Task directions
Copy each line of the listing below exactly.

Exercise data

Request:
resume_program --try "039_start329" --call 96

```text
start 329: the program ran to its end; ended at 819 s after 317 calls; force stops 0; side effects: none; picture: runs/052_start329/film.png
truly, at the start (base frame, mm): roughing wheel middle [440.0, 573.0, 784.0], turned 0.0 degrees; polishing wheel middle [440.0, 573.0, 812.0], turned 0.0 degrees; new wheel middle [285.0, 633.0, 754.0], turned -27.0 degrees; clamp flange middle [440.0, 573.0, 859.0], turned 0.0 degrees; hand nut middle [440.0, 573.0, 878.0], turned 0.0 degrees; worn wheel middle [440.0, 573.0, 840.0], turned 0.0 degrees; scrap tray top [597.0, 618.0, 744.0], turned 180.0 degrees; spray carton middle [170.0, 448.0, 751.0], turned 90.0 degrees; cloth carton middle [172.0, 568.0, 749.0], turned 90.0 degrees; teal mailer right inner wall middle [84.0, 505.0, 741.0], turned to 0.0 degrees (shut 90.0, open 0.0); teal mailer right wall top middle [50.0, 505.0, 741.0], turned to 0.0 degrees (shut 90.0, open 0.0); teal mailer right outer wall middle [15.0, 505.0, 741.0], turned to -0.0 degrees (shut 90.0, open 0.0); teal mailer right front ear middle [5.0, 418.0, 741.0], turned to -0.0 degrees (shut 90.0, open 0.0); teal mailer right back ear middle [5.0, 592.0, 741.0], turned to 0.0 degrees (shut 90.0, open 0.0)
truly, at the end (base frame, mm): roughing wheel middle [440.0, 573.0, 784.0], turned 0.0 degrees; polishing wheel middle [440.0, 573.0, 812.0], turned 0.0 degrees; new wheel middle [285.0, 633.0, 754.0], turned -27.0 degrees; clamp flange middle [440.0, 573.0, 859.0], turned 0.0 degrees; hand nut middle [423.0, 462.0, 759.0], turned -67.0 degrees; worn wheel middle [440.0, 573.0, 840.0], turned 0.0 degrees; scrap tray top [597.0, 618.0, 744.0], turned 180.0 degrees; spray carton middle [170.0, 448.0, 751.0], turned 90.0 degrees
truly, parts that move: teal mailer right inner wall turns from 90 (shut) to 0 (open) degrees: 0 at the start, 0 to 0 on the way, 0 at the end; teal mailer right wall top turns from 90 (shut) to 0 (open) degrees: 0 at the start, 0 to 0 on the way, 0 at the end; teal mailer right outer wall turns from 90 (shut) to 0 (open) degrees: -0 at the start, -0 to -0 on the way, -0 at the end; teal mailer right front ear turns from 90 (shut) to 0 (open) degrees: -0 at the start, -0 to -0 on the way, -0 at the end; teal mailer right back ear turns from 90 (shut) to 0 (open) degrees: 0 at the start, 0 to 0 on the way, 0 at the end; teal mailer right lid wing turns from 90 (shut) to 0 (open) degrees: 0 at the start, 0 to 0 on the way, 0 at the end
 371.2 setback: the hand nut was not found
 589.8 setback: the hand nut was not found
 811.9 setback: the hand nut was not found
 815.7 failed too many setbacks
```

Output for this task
Request:
resume_program --try "039_start329" --call 96

```text
start 329: the program ran to its end; ended at 819 s after 317 calls; force stops 0; side effects: none; picture: runs/052_start329/film.png
truly, at the start (base frame, mm): roughing wheel middle [440.0, 573.0, 784.0], turned 0.0 degrees; polishing wheel middle [440.0, 573.0, 812.0], turned 0.0 degrees; new wheel middle [285.0, 633.0, 754.0], turned -27.0 degrees; clamp flange middle [440.0, 573.0, 859.0], turned 0.0 degrees; hand nut middle [440.0, 573.0, 878.0], turned 0.0 degrees; worn wheel middle [440.0, 573.0, 840.0], turned 0.0 degrees; scrap tray top [597.0, 618.0, 744.0], turned 180.0 degrees; spray carton middle [170.0, 448.0, 751.0], turned 90.0 degrees; cloth carton middle [172.0, 568.0, 749.0], turned 90.0 degrees; teal mailer right inner wall middle [84.0, 505.0, 741.0], turned to 0.0 degrees (shut 90.0, open 0.0); teal mailer right wall top middle [50.0, 505.0, 741.0], turned to 0.0 degrees (shut 90.0, open 0.0); teal mailer right outer wall middle [15.0, 505.0, 741.0], turned to -0.0 degrees (shut 90.0, open 0.0); teal mailer right front ear middle [5.0, 418.0, 741.0], turned to -0.0 degrees (shut 90.0, open 0.0); teal mailer right back ear middle [5.0, 592.0, 741.0], turned to 0.0 degrees (shut 90.0, open 0.0)
truly, at the end (base frame, mm): roughing wheel middle [440.0, 573.0, 784.0], turned 0.0 degrees; polishing wheel middle [440.0, 573.0, 812.0], turned 0.0 degrees; new wheel middle [285.0, 633.0, 754.0], turned -27.0 degrees; clamp flange middle [440.0, 573.0, 859.0], turned 0.0 degrees; hand nut middle [423.0, 462.0, 759.0], turned -67.0 degrees; worn wheel middle [440.0, 573.0, 840.0], turned 0.0 degrees; scrap tray top [597.0, 618.0, 744.0], turned 180.0 degrees; spray carton middle [170.0, 448.0, 751.0], turned 90.0 degrees
truly, parts that move: teal mailer right inner wall turns from 90 (shut) to 0 (open) degrees: 0 at the start, 0 to 0 on the way, 0 at the end; teal mailer right wall top turns from 90 (shut) to 0 (open) degrees: 0 at the start, 0 to 0 on the way, 0 at the end; teal mailer right outer wall turns from 90 (shut) to 0 (open) degrees: -0 at the start, -0 to -0 on the way, -0 at the end; teal mailer right front ear turns from 90 (shut) to 0 (open) degrees: -0 at the start, -0 to -0 on the way, -0 at the end; teal mailer right back ear turns from 90 (shut) to 0 (open) degrees: 0 at the start, 0 to 0 on the way, 0 at the end; teal mailer right lid wing turns from 90 (shut) to 0 (open) degrees: 0 at the start, 0 to 0 on the way, 0 at the end
 371.2 setback: the hand nut was not found
 589.8 setback: the hand nut was not found
 811.9 setback: the hand nut was not found
 815.7 failed too many setbacks
```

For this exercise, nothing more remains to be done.